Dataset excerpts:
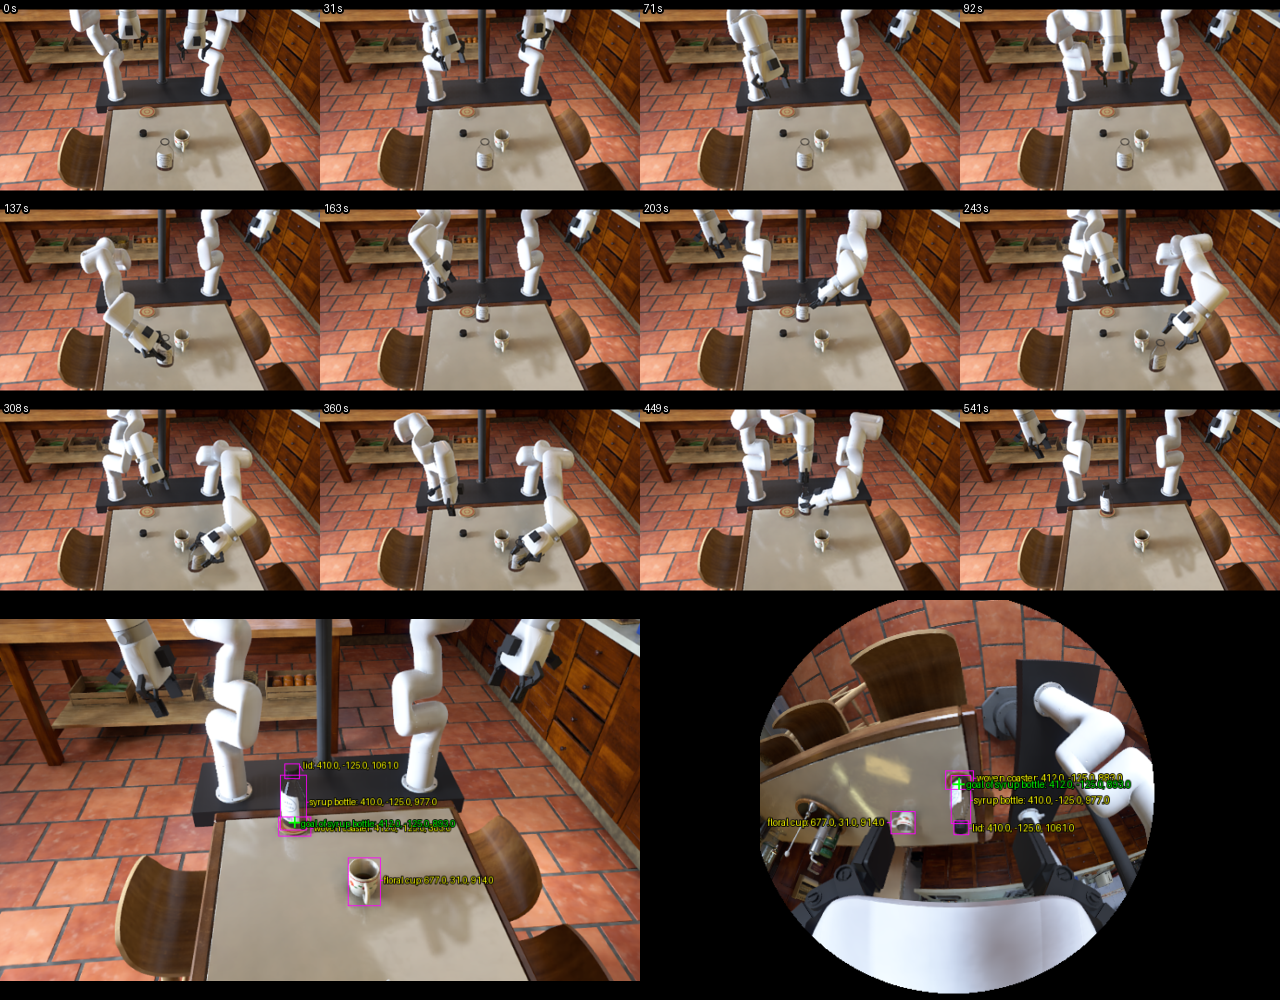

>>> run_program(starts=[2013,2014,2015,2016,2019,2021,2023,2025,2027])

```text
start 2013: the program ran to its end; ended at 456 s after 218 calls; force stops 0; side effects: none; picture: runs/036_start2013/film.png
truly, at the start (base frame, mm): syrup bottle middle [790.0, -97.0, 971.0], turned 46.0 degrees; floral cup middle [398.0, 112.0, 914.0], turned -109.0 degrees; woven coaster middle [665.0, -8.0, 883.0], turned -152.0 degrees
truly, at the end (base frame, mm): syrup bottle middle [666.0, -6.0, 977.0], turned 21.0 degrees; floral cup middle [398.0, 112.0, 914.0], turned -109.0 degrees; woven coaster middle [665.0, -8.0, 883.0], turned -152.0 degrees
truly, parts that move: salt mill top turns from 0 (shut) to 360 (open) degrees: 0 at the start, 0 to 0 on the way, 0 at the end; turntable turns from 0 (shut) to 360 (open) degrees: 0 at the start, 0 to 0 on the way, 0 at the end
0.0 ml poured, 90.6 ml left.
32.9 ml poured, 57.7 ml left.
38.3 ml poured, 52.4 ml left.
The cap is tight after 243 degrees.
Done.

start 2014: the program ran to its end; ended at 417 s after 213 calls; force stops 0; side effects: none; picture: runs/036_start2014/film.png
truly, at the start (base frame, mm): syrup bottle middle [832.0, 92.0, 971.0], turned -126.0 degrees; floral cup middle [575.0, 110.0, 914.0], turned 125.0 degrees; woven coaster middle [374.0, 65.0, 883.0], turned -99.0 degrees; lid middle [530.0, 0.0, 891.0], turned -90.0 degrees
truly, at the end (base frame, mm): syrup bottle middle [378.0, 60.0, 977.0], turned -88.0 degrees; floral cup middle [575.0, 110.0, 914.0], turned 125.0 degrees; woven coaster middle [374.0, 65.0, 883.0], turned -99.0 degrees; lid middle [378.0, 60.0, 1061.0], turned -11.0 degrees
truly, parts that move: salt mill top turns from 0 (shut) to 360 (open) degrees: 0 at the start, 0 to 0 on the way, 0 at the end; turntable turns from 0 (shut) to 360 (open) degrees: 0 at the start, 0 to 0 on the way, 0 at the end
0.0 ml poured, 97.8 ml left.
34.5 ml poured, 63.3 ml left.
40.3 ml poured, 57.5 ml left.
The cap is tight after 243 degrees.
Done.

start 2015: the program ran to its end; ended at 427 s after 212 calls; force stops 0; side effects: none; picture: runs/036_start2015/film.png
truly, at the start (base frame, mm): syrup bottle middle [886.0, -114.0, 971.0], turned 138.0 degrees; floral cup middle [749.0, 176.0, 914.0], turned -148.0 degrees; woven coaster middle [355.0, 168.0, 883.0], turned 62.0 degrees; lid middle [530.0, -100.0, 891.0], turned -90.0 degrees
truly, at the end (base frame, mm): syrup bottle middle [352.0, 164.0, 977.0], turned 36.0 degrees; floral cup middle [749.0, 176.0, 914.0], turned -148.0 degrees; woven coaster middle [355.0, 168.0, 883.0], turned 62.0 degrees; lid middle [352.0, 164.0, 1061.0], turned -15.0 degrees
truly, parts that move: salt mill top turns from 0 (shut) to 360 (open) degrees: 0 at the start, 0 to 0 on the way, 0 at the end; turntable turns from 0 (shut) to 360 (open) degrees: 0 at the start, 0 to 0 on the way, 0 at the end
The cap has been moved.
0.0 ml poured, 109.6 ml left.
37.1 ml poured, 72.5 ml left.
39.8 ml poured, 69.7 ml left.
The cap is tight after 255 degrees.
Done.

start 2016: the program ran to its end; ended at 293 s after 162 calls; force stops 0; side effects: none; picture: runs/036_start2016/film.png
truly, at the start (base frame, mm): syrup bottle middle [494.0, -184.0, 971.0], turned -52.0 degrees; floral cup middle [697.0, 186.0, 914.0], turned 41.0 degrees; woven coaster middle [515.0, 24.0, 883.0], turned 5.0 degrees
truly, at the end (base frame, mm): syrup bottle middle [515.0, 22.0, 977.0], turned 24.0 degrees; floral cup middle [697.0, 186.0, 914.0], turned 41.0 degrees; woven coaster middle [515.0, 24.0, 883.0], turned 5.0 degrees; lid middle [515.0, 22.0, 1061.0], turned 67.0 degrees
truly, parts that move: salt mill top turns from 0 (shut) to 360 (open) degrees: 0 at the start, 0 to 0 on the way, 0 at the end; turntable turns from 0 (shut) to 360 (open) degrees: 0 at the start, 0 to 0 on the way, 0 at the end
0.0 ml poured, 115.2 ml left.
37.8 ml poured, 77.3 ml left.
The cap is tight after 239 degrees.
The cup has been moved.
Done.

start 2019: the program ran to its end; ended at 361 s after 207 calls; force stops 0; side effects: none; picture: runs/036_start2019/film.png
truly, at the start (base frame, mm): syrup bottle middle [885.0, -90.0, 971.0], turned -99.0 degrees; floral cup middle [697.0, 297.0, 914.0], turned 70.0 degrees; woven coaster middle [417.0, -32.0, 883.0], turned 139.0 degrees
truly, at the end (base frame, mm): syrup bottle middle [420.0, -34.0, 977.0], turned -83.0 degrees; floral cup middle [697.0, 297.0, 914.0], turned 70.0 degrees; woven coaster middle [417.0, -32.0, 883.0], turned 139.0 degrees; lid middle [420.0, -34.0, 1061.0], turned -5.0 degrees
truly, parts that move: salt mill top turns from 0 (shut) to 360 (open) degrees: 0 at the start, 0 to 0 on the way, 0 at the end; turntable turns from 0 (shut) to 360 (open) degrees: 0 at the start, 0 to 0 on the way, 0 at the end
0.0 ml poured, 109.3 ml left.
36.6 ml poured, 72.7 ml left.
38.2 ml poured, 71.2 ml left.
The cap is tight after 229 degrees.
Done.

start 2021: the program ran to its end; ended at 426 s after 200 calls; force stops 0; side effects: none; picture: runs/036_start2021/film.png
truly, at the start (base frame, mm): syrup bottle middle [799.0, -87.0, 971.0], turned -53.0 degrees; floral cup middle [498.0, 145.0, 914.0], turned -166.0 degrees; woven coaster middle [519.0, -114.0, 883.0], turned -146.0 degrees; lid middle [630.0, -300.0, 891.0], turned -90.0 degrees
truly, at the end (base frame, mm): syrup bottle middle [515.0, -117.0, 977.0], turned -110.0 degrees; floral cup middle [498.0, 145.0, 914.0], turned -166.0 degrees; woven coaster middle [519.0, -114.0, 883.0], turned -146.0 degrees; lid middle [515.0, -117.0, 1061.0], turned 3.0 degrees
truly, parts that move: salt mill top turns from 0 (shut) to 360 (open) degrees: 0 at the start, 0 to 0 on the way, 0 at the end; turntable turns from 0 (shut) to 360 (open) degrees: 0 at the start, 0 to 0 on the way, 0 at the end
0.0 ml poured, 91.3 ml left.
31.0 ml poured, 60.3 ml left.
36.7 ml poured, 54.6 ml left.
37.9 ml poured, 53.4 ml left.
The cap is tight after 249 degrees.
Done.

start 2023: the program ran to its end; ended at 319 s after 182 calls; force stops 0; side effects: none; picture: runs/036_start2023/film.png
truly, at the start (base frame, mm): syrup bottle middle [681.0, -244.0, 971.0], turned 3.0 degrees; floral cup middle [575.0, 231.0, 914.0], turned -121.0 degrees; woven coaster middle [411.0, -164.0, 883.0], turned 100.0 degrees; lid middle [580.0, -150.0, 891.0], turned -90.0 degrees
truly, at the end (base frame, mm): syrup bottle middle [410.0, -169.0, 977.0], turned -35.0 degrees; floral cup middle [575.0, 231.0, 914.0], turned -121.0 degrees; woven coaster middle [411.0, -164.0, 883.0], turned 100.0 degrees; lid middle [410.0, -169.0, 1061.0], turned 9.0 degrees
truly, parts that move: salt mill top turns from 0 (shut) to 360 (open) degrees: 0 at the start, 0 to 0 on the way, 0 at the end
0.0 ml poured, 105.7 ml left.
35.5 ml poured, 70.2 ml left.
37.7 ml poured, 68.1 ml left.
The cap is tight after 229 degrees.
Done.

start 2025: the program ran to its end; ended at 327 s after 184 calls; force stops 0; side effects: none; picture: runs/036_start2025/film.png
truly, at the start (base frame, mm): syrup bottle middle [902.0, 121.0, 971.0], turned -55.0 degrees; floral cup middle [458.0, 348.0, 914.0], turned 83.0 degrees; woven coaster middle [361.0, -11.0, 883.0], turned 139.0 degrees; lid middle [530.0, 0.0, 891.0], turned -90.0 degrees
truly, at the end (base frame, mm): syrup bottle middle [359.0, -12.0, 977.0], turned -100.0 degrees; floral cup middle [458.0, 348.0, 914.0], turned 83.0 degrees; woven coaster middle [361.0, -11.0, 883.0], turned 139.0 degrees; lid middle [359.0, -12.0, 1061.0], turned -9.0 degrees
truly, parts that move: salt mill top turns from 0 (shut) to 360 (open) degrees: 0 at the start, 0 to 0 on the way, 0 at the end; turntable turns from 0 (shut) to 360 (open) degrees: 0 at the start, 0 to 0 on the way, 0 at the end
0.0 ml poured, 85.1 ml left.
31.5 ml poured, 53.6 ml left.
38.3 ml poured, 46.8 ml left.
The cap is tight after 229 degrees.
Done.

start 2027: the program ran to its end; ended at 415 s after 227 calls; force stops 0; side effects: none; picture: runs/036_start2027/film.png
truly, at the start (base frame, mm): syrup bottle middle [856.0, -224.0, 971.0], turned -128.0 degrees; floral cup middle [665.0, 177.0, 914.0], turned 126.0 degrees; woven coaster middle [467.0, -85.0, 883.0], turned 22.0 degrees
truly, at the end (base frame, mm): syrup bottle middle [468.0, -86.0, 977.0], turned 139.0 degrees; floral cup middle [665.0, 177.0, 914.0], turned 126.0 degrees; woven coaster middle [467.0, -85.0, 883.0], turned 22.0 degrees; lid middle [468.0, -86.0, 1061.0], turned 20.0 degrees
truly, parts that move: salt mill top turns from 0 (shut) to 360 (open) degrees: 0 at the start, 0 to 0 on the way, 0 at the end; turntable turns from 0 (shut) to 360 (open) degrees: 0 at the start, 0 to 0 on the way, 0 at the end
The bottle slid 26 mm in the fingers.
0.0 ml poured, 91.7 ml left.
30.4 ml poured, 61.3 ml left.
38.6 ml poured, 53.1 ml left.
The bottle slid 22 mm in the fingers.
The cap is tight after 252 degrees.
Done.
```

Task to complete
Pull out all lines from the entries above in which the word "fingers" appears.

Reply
The bottle slid 26 mm in the fingers.
The bottle slid 22 mm in the fingers.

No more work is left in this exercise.